Von irgendwo im Haus war ein Geräusch zu vernehmen. Irritiert schaute der Mann zur Tür. Er vernahm, dass sein Gegenüber nicht den leisesten Hauch Unruhe von sich gab. Ein Überleben war jetzt wichtiger als alles andere. Der Mann dachte daran, laut zu schreien.

Der Schalldämpfer war das allerneueste, was es auf dem Markt gab. Ein leises „Plopp“ ertönte. Im Kopf des Mannes breitete sich ein Gewitter in wundersamen Farben aus. Die Konturen des Menschen, mit der Waffe in der Hand, verschwammen, und wurden eins mitdem Gewitter in seinem Kopf. Ströme von Farben flossen ungehindert durch sein Gehirn, immer wieder von Blitzen unterbrochen. Er verspürte keinen Schmerz. Blut lief ihm über die Augen. Das Gewitter nahm schwarz-weiße Farben an, die Blitze wurden weniger, und dann war es nur noch dunkel. Seine rechte Hand ballte sich in einem allerletzten Moment zur Faust. Der Mund stand immer noch weit offen und schien einen stummen Schrei auszustoßen.

*

Die Frau wankte an den Gleisen entlang. Ihr war schwindlig.
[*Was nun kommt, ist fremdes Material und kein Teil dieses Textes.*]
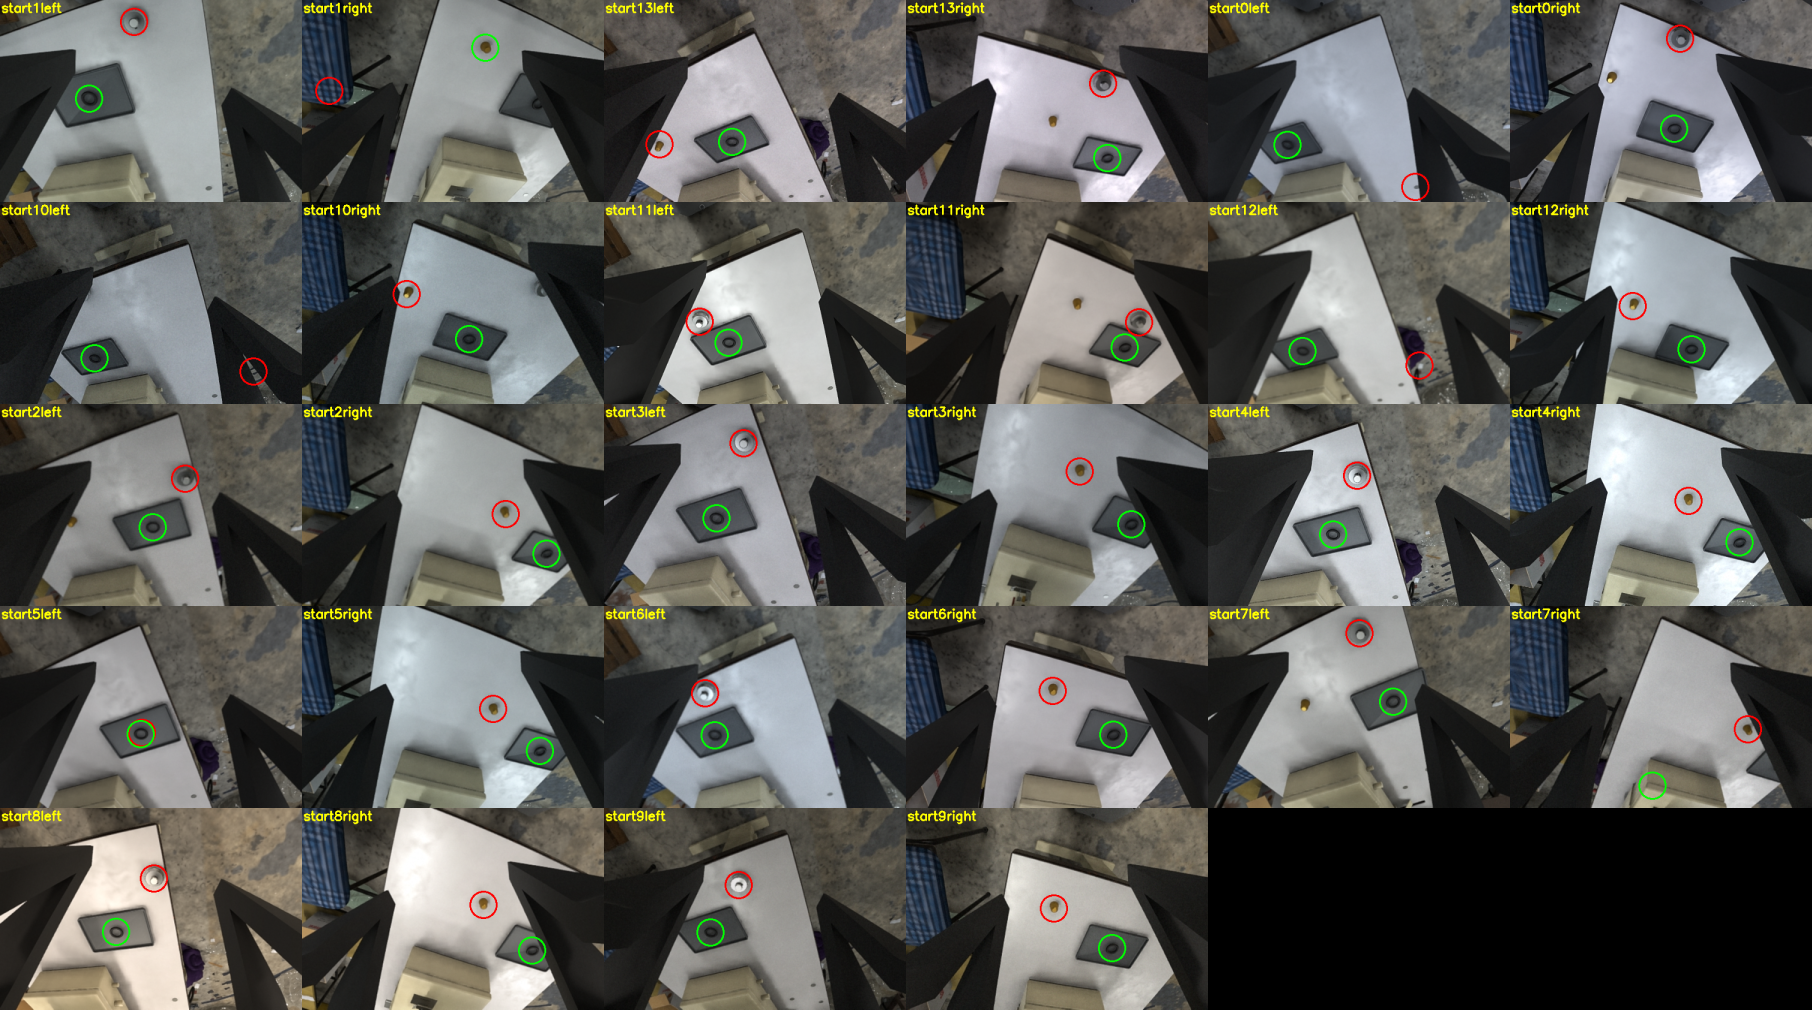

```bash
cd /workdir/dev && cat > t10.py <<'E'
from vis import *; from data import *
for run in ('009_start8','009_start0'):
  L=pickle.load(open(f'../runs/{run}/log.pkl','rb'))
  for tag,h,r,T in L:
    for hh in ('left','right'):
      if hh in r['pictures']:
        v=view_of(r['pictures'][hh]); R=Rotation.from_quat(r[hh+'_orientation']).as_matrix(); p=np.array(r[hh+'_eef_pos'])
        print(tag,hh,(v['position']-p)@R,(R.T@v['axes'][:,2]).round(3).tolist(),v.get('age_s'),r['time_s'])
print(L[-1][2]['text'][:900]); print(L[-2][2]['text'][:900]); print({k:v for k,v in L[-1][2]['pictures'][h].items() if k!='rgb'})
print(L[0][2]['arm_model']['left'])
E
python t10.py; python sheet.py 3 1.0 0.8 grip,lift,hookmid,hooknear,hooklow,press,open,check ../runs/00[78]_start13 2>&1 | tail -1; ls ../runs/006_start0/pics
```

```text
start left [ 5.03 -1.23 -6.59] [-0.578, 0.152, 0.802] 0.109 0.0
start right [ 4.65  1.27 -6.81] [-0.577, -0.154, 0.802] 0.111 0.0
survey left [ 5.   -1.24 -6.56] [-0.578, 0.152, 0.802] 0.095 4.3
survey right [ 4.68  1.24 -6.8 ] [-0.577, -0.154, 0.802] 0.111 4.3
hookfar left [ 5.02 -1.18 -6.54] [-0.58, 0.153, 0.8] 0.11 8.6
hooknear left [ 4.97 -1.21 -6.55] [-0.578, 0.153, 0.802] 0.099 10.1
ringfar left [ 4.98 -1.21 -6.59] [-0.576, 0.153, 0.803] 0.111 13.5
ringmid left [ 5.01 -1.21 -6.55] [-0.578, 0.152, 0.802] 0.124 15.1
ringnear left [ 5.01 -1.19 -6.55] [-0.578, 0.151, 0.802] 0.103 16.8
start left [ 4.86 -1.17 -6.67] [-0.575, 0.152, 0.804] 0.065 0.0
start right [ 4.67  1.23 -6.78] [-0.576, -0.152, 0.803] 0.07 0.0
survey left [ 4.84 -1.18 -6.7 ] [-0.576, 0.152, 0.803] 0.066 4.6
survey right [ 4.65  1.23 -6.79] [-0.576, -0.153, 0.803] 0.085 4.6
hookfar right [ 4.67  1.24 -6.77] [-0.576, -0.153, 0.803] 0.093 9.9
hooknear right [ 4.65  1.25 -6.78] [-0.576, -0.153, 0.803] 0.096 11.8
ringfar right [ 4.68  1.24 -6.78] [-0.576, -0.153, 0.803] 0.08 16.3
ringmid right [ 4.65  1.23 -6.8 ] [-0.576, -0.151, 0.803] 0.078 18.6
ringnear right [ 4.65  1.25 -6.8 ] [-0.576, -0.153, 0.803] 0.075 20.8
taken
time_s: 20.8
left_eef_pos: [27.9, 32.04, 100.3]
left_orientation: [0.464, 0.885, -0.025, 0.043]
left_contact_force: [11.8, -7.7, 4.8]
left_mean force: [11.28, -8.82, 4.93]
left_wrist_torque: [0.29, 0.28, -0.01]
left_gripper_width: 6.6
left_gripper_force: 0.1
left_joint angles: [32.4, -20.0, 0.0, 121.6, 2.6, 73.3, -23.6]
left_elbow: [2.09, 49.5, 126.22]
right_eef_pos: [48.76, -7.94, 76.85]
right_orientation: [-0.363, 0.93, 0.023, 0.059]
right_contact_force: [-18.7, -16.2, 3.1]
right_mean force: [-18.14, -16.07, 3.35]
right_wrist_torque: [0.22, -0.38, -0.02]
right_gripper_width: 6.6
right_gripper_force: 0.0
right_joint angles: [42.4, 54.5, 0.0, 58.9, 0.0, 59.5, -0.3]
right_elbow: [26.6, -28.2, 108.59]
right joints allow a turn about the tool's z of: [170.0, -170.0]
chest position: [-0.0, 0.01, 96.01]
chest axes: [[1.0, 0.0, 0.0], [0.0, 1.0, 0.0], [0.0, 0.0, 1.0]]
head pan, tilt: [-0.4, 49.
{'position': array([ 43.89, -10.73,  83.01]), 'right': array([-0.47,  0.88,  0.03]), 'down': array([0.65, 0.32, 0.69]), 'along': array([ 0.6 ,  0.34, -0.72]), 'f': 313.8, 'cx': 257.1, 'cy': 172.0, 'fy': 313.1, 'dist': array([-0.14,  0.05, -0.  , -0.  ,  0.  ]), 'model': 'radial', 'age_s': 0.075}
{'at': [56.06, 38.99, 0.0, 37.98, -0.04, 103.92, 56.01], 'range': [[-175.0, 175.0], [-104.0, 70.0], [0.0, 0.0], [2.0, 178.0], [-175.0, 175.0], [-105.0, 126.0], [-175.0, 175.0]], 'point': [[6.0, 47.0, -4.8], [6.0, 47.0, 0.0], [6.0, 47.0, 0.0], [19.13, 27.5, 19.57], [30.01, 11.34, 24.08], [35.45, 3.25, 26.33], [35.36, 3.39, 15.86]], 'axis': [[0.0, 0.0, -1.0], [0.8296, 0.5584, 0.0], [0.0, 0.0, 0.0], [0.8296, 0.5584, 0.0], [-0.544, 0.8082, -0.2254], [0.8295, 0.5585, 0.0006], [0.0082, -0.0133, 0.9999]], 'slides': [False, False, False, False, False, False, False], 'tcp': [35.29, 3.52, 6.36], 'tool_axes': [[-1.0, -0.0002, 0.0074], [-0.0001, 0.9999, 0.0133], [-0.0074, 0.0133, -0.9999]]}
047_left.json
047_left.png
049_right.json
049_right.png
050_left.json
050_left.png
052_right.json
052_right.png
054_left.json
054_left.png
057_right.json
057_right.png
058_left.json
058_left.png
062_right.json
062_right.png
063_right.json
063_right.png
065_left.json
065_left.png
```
Das kam die letzte Zeit öfter vor. In dem Rucksack, den sie stets auf dem Rücken trug, lag ein Brötchen mit Käse. Sogar noch in der Tüte und mit Preisetikett. Irgend jemand hatte das Brötchen gekauft, sich dann anders entschlossen und es im Bahnhof in den Abfall geworfen. Ihr fiel ein, dass sie heute Morgen das letzte Mal auf der öffentlichen Toilette etwas Wasser getrunken hatte. Vielleicht war das der Grund für die Schwindelanfälle. Als sie heute Morgen aufwachte, hatte sie rasende Kopfschmerzen. Sie setzte sich vor dem Bahnhof auf eine Bank, um etwas zu verschnaufen und schaute zum Himmel hoch. „Ein Abendessen habe ich. Jetzt muss ich mir nur noch einen Platz für die Nacht suchen. In welcher Stadt bin ich hier eigentlich?“

Das war eine rein rhetorische Frage. Es war ihr vollkommen egal, wo sie sich gerade aufhielt. Und selbst wenn sie im Bahnhof den Namen der jeweiligen Stadt gelesen hätte, wäre er in ihrem Gehirn nicht länger als fünf Minuten gespeichert worden. Aus irgendeinem Grund, der ihr völlig unbekannt war, konnte sie sich auch nicht merken, in welcher Stadt sie sich gerade aufhielt. Sie wusste auch nicht, wie alt sie war. Wenn sie an einem Schaufenster vorbei lief, sah ihr eine Frau, mit blondem, strohigem Haar und großen blauen Augen entgegen. Sie konnte die Vierzig überschritten haben, aber genau so gut war es möglich, dass sie bereits über fünfzig war. Wennes viel geregnet hatte, verspürte sie starke Schmerzen im Rücken. Manchmal, wenn sie sich in einem Schaufenster betrachtete, hatte sie das Gefühl, dass sie von einem Mann in einem schwarzen Anzug beobachtet wurde. Aber wenn sie sich umdrehte, war er verschwunden. Aber es konnte auch sein, dass ihr jetziger Zustand ihr bloß etwas vorgaukelte. Manchmal war sie eben nicht in der Lage, die Wirklichkeit von ihren Träumen zu unterscheiden. Ihre Kleidung sah noch ganz passabel aus. Zu ihr gehörte ein Rucksack, der voll mit Garderobe war. Sie hatte nicht die geringste Ahnung woher der Rucksack stammte. Als sie morgens in einer Nische des Bahnhofs aufwachte, lag er neben ihr. Ihr war entfallen, zu welcher Stadt der Bahnhof gehörte. Als nach einer Weile der Rucksack immer noch auf der Bank lag, hatte sie ihn an sich genommen. Oder war er schon immer ihr Eigentum? Sie hatte keine Ahnung. Aber für sie war er eine große Hilfe. Ihr einziges persönliches Hab und Gut war ein Foto. Darauf war eine junge Frau in eleganter Garderobe zu sehen, die in einem Sessel saß. Auf ihren Beinen war der Umriss eines Schattens erkennbar, aber es gelang ihr nicht, den Schatten zuzuordnen. Das Foto war auf einem Balkon oder einer Terrasse gemacht worden. Die junge Frau auf dem Foto sah ihr weitest gehend ähnlich, und darum nahm sie an, dass das Foto sie selbst zeigte, aber ganz sicher war sie sich da nicht.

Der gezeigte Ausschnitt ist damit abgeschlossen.